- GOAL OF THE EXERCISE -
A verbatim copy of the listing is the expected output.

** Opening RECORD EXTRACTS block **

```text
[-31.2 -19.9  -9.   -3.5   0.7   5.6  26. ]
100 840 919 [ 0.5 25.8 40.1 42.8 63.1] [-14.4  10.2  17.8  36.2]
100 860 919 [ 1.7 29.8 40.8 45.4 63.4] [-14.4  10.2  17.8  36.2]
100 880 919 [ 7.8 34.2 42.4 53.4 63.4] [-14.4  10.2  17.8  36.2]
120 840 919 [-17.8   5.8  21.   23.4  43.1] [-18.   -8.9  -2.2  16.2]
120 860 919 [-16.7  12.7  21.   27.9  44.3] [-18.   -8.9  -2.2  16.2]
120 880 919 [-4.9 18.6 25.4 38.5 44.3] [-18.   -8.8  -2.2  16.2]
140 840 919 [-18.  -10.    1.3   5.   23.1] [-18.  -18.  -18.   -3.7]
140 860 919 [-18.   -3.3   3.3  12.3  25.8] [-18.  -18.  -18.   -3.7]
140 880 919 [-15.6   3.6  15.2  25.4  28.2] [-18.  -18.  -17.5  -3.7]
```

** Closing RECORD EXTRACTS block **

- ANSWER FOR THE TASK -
```text
[-31.2 -19.9  -9.   -3.5   0.7   5.6  26. ]
100 840 919 [ 0.5 25.8 40.1 42.8 63.1] [-14.4  10.2  17.8  36.2]
100 860 919 [ 1.7 29.8 40.8 45.4 63.4] [-14.4  10.2  17.8  36.2]
100 880 919 [ 7.8 34.2 42.4 53.4 63.4] [-14.4  10.2  17.8  36.2]
120 840 919 [-17.8   5.8  21.   23.4  43.1] [-18.   -8.9  -2.2  16.2]
120 860 919 [-16.7  12.7  21.   27.9  44.3] [-18.   -8.9  -2.2  16.2]
120 880 919 [-4.9 18.6 25.4 38.5 44.3] [-18.   -8.8  -2.2  16.2]
140 840 919 [-18.  -10.    1.3   5.   23.1] [-18.  -18.  -18.   -3.7]
140 860 919 [-18.   -3.3   3.3  12.3  25.8] [-18.  -18.  -18.   -3.7]
140 880 919 [-15.6   3.6  15.2  25.4  28.2] [-18.  -18.  -17.5  -3.7]
```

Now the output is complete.